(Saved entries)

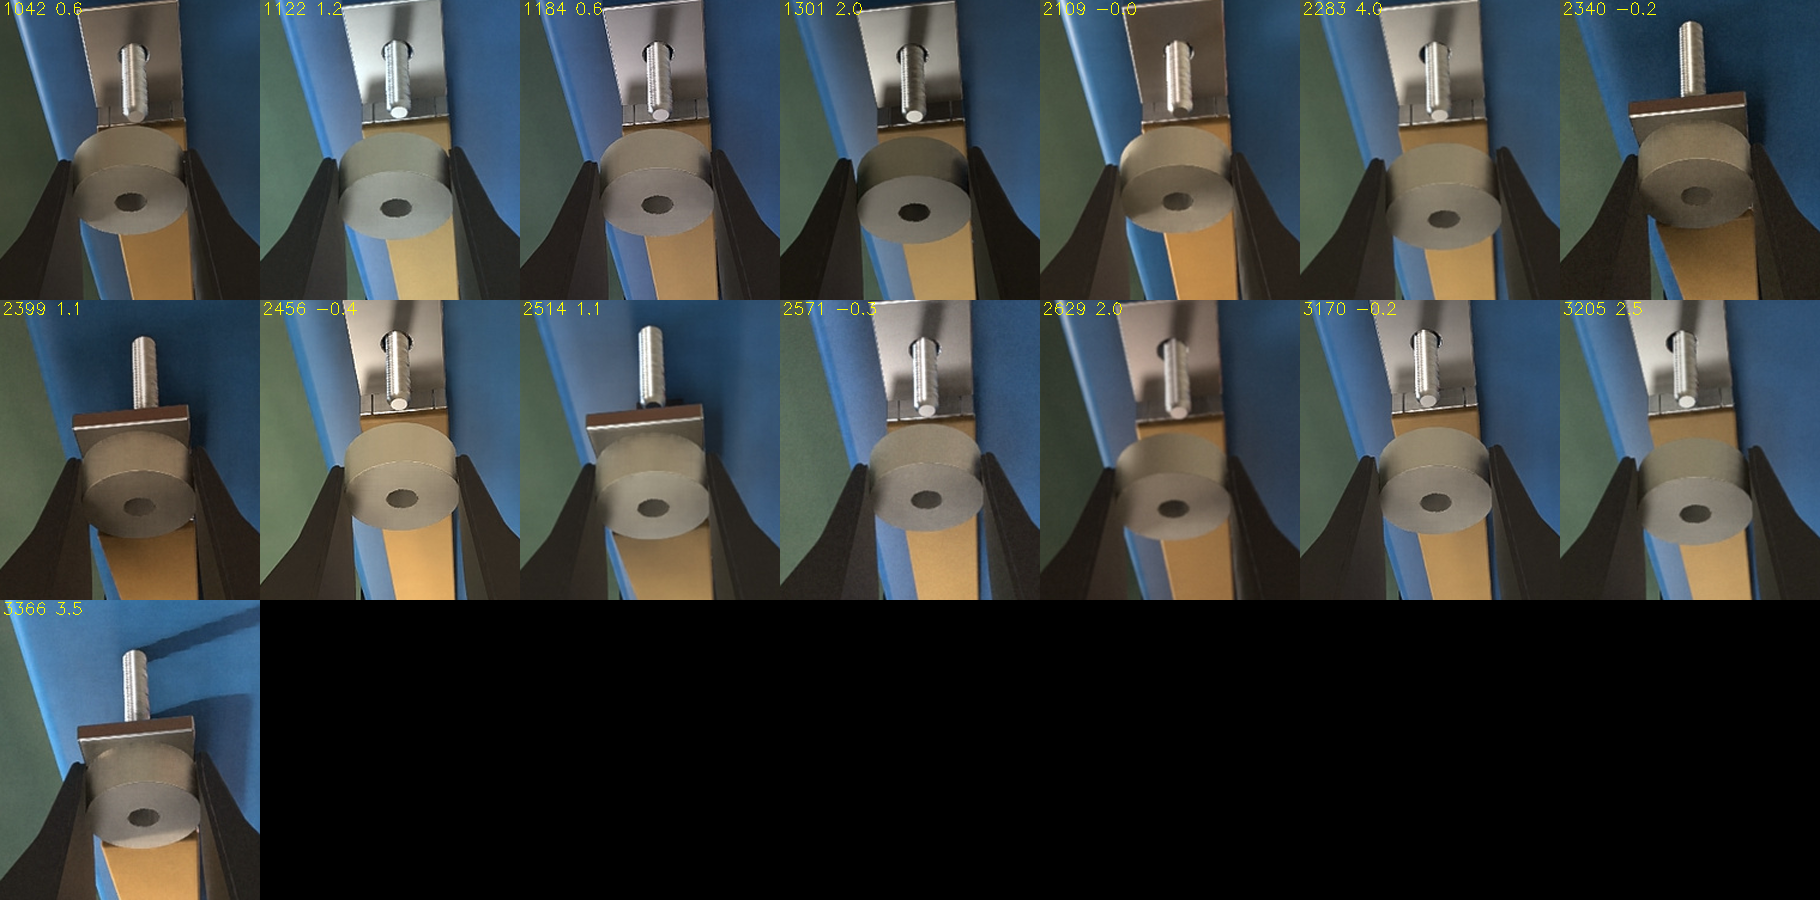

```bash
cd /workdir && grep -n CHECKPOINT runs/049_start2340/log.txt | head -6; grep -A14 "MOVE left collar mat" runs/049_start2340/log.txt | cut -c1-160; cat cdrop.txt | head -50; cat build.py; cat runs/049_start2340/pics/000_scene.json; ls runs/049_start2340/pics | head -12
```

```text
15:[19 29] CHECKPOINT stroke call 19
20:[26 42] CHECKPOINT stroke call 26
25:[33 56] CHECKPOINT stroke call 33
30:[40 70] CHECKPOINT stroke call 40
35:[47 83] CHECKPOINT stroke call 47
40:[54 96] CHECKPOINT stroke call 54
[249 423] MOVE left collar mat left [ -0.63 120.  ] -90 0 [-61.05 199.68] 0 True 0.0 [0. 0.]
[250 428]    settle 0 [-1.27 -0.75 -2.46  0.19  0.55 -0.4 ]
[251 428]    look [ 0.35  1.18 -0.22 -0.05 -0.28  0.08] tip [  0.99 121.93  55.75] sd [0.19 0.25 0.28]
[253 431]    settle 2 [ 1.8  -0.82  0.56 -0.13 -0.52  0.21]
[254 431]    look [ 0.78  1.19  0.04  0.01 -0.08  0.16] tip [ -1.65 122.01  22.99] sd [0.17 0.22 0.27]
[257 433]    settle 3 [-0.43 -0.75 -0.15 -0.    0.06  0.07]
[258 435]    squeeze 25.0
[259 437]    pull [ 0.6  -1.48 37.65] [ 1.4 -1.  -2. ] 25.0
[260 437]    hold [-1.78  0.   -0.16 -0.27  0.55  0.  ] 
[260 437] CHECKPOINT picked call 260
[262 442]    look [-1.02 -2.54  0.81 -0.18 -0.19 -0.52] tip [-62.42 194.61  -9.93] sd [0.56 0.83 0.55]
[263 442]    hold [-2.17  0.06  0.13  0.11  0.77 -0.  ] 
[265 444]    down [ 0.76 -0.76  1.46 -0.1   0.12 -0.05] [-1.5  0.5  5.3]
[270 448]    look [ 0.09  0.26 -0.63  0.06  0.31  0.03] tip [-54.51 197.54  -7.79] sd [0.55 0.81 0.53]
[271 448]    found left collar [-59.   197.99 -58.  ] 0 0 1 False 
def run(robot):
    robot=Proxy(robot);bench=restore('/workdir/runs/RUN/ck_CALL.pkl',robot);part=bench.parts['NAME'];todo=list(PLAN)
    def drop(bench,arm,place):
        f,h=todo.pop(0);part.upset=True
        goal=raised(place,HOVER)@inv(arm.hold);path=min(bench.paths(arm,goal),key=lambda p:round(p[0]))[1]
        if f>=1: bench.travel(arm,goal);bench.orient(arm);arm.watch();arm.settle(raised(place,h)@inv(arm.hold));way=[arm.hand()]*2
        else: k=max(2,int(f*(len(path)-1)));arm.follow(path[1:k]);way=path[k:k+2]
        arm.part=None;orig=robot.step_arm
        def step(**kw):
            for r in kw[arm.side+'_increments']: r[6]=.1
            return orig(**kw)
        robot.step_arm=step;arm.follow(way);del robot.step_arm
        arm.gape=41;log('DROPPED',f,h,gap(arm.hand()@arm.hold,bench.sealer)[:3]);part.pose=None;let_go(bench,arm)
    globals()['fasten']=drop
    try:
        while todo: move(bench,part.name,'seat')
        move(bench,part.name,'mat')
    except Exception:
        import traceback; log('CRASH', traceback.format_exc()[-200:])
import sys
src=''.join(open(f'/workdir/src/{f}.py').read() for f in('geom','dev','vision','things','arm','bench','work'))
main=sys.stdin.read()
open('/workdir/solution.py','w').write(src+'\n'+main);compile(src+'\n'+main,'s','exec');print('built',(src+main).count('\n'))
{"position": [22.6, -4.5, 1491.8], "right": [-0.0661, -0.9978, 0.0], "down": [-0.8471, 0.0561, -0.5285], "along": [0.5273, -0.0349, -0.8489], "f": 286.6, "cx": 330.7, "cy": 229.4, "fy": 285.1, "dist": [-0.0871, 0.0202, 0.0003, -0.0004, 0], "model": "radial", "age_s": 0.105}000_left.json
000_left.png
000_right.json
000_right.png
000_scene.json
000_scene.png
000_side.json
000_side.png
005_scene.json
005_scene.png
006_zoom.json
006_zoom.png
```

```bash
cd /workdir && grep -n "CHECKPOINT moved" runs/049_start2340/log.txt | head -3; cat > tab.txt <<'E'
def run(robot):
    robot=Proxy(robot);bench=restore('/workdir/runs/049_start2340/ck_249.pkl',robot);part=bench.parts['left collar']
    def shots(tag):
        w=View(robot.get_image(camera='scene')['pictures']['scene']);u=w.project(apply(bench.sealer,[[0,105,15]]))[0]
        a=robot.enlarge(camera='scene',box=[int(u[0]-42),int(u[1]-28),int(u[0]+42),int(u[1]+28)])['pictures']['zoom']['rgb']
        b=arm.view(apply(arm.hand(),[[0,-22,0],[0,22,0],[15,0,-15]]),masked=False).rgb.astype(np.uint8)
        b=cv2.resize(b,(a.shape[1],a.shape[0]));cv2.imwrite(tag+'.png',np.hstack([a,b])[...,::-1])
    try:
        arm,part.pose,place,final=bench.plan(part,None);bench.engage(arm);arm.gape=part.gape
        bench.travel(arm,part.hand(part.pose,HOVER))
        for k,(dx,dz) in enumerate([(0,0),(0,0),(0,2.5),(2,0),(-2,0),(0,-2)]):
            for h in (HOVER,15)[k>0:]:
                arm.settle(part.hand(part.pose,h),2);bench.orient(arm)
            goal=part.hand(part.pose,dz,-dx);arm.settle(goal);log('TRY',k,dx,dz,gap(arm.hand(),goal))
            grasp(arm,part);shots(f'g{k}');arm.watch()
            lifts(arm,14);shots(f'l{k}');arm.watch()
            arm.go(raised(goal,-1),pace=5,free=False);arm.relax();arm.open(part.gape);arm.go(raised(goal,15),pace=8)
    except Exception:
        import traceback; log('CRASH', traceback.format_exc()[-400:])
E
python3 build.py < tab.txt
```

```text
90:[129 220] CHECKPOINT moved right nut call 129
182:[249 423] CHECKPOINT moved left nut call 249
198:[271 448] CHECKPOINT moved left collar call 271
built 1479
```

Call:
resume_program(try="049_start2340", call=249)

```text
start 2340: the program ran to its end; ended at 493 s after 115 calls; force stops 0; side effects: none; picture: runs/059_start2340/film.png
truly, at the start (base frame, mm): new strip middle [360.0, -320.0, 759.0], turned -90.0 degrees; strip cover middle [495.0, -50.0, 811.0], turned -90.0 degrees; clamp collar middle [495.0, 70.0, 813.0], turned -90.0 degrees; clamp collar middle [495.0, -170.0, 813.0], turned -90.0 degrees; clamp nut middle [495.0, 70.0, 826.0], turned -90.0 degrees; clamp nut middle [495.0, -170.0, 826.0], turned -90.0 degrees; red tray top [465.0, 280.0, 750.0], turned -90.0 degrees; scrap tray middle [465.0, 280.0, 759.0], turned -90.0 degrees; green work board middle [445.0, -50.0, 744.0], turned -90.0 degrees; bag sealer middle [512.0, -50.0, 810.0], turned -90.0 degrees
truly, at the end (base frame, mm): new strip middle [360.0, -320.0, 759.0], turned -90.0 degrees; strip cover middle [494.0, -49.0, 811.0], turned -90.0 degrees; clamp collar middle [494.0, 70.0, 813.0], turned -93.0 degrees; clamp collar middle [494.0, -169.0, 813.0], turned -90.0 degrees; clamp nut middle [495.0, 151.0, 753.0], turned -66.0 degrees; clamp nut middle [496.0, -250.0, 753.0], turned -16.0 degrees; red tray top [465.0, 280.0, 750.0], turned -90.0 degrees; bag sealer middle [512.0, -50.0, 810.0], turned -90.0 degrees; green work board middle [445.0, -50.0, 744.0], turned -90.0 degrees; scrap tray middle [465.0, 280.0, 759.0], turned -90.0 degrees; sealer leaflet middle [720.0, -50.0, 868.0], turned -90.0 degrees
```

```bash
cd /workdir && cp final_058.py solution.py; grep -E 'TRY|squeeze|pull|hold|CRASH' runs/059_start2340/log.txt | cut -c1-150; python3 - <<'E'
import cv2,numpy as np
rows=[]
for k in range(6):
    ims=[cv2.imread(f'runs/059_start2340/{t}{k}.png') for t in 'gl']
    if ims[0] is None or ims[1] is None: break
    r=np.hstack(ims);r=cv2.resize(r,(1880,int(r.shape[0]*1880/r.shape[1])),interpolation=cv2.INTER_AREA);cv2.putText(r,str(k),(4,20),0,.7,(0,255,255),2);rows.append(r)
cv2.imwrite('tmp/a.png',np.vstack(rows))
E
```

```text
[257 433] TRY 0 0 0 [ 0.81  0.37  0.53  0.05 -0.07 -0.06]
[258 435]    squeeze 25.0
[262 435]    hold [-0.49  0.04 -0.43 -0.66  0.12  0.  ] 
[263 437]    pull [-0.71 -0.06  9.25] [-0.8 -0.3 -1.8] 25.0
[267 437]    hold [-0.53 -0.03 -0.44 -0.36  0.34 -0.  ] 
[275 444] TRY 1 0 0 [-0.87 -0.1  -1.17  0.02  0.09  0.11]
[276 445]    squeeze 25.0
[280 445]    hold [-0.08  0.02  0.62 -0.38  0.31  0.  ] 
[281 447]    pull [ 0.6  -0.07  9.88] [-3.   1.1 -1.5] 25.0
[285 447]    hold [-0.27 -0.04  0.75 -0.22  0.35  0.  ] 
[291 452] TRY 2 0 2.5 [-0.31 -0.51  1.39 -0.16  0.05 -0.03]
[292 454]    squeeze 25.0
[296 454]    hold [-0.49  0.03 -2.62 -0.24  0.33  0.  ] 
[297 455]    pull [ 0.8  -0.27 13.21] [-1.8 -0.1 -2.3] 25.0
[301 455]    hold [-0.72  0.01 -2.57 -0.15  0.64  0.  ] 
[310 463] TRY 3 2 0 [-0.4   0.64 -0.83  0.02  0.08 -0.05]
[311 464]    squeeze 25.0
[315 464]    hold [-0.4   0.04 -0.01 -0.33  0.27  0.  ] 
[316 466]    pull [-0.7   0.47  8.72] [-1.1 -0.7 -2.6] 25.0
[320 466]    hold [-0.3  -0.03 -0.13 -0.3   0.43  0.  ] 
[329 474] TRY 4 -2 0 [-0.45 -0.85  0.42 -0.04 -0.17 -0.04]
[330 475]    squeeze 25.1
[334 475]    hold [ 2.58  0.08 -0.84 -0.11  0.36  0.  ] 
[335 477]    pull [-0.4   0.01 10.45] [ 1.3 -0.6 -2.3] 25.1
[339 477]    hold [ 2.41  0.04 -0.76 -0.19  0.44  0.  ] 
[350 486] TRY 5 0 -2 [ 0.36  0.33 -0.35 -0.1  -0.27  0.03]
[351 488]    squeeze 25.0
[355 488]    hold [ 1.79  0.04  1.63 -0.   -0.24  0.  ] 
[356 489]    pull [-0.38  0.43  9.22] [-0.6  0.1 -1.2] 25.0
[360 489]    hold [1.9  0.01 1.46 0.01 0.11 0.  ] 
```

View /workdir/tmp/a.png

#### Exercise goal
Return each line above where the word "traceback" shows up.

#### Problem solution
        import traceback; log('CRASH', traceback.format_exc()[-200:])
        import traceback; log('CRASH', traceback.format_exc()[-400:])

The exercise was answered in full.